IT has been a good morning. After a nice walk through the Bukit Kiara Forest Reserve with my wife, we drove over to our favourite noodle soup stall in Taman Tun for breakfast.
I have been strategically rehabilitating my taste buds since I came back. From the home cooked chicken rendang upon arrival to the fried tenggiri at Raju's the next morning, recovery has been slow but fruitful. I am relearning how to enjoy my food once again, a bite at a time. Forever an optimist, I believe I just need another 10 meals before I attain full recovery.
After a nasi padang lunch of multiple dishes with my colleagues, I was drawn back to a lecture on strategy by Prof Cynthia Montgomery when she asked us whether we know the difference between Mission Statement, Company Values, Vision Statement and Strategy Statement.
The corporate boys from the big organisations were ecstatic. Like national anthems, they memorised each and every line of each and every kind of corporate statement and they sounded like they truly understood what they all mean. Meanwhile, I was lost and confused.
To a small entrepreneur like me, all the statements and visions can be combined into one. Like eating nasi campur without the curry. No clear idea, no understanding and no taste.
Without confusing you to death, I suggest you keep your life simple by just focusing on developing a Strategy Statement for your business and making sure it is a good one. Your statement should cover objective, scope and advantage.
Objective is the definition of the ends that the strategy is trying to achieve.
Scope is the domain of the business: the part of the landscape where the business will operate.
Advantage is your competitive advantage: what sets your business apart and what you will do differently from other competitors to achieve your objective.
As an exercise, let us try to define a Strategy Statement for National Feedlot Corporation (NFC) in not more than 35 words.
“We aim to replace 40% of beef imports into Malaysia through an integrated supply chain of local breeders and centralised meat processing to ensure consistent supply of fresh quality beef (at a lower price) to the rakyat.”
Since we need to squeeze the sentence into not more than 35 words, you can take out “(at a lower price).”
Anyway, on the strength of that Strategic Statement alone, any government in the world will gladly grant a RM250mil loan at 2% interest rate. And if the NFC had put those words into action, it would have benefited the company and the rakyat of the nation. Fresher less frozen beef and possibly at a lower price.
What if the NFC had to come up with a Mission Statement (Why we exist), Company Values (What we believe in and how we will behave), and Vision Statement (What we want to be)?
The existence of NFC must have originated from a brilliant analysis on beef supply. Notwithstanding the fact that cows bred in Malaysia tend to sweat in our tropical weather thus being less meaty compared with colder climate cows.
No comments on Company Values and Vision Statement as condominium ownership do not exactly fit into any of the statements.
Oh! I forgot to mention that the Hierarchy of Company Statements also include a Balanced Scorecard (How we will monitor and implement that plan). You be the judge.

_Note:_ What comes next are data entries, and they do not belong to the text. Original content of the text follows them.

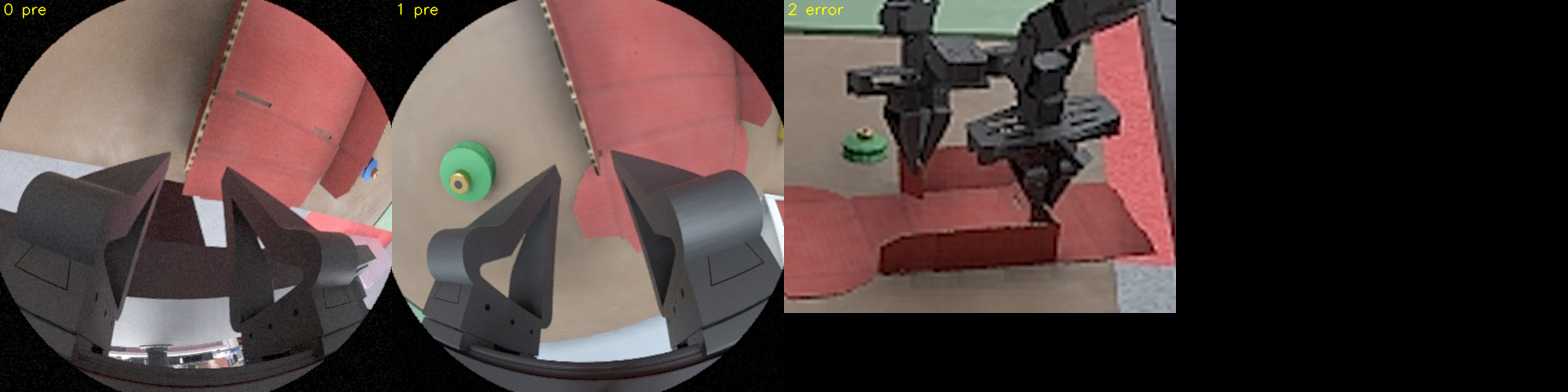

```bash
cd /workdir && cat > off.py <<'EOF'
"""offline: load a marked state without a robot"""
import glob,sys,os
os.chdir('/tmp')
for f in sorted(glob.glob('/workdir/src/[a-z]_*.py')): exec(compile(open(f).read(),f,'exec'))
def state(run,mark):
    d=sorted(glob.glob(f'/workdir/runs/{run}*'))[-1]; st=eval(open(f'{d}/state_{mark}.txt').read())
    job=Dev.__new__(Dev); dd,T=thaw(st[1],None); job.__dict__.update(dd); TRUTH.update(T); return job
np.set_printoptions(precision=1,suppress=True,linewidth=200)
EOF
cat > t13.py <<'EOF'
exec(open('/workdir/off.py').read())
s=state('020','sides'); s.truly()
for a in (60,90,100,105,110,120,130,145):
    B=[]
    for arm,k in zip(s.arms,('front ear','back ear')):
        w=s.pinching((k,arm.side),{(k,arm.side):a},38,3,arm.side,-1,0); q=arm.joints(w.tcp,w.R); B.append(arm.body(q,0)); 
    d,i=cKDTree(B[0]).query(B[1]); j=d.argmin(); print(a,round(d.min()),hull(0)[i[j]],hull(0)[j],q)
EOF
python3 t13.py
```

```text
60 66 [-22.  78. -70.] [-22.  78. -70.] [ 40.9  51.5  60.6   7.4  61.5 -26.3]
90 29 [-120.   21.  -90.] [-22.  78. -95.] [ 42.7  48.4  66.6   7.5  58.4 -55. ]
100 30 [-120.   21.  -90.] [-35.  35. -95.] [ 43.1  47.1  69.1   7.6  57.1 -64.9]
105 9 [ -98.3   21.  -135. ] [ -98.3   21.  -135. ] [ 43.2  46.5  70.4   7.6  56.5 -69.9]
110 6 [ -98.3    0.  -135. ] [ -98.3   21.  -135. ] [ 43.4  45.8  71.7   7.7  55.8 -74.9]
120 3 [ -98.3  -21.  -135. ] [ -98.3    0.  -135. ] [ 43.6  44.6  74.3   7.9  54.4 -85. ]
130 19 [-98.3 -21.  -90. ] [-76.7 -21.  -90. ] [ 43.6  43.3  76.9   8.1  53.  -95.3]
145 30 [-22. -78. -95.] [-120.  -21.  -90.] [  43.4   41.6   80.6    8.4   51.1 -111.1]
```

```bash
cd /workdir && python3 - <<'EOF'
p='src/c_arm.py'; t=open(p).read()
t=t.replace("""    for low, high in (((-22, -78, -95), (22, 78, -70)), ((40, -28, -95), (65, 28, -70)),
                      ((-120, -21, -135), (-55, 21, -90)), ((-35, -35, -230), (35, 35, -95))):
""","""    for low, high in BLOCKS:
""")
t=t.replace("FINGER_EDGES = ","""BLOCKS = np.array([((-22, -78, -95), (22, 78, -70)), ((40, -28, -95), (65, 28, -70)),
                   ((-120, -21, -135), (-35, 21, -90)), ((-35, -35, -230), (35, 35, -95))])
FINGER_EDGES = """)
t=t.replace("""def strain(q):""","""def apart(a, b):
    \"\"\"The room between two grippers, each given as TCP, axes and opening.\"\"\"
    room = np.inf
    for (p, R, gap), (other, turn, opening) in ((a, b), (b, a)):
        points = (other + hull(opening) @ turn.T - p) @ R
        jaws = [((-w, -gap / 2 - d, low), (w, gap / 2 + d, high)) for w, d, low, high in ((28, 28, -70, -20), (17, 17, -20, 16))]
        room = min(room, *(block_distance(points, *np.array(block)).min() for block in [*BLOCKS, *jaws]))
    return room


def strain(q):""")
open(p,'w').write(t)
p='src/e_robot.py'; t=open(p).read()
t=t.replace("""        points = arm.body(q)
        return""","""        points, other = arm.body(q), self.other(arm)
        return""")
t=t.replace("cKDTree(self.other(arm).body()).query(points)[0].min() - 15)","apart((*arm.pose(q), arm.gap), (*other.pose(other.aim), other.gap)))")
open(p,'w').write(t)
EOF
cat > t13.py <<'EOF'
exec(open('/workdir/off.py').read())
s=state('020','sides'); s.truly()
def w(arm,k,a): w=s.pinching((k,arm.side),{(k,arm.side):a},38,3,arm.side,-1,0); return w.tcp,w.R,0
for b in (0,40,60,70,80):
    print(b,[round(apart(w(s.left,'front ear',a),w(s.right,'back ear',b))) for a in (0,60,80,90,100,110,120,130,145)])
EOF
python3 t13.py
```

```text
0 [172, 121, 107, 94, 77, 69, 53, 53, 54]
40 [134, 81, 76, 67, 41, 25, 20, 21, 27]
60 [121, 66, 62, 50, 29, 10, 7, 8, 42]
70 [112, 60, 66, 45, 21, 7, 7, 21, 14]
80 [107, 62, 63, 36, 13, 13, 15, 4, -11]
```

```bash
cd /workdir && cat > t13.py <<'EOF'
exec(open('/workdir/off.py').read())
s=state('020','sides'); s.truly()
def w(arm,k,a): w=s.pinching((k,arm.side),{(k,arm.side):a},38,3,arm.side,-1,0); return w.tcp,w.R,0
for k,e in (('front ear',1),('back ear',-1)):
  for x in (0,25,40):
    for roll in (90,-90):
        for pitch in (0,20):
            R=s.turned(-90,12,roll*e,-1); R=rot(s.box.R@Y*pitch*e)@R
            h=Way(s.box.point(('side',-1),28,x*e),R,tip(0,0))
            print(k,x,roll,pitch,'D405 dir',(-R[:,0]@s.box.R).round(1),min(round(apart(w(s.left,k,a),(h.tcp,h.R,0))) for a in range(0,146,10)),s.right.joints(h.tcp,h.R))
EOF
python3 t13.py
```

For those of you who want to read more into the Hierarchy of Company Statements, the recommended reading is Can you say what your strategy is? by David J Collis and Michael G Rukstad, Harvard Business Review April 2008. It is a great article which if you understand will help you craft a great business plan with clear strategies that will serve as a guiding light throughout your corporation's journey.
But if you have a simple mind like me, then a well worded Strategic Statement will suffice. With just a 35 word statement, you would have clarity as to the end point you want to achieve within a certain timeframe. You will also define the landscape in which you want your business to operate. Lastly, you will know what competitive advantage your business will have to help you achieve your objectives.
So, if you are starting a new business, try to put up a 35 word Strategy Statement on what your new business is all about. Words that will lead to action. But do spend more time to develop these few words that truly capture your strategy. Words that will energise and empower your people who will raise the long term financial performance of your organisation.
Writing so many words have made me hungry again. Should I have fresh Malaysian beef rendang or against my doctor's advice, a full banana leaf meal? Suffering from jet lag and blurred vision, my food mission will have to be abandoned. I will head home for a simple meal of porridge with ikan bilis and salted eggs.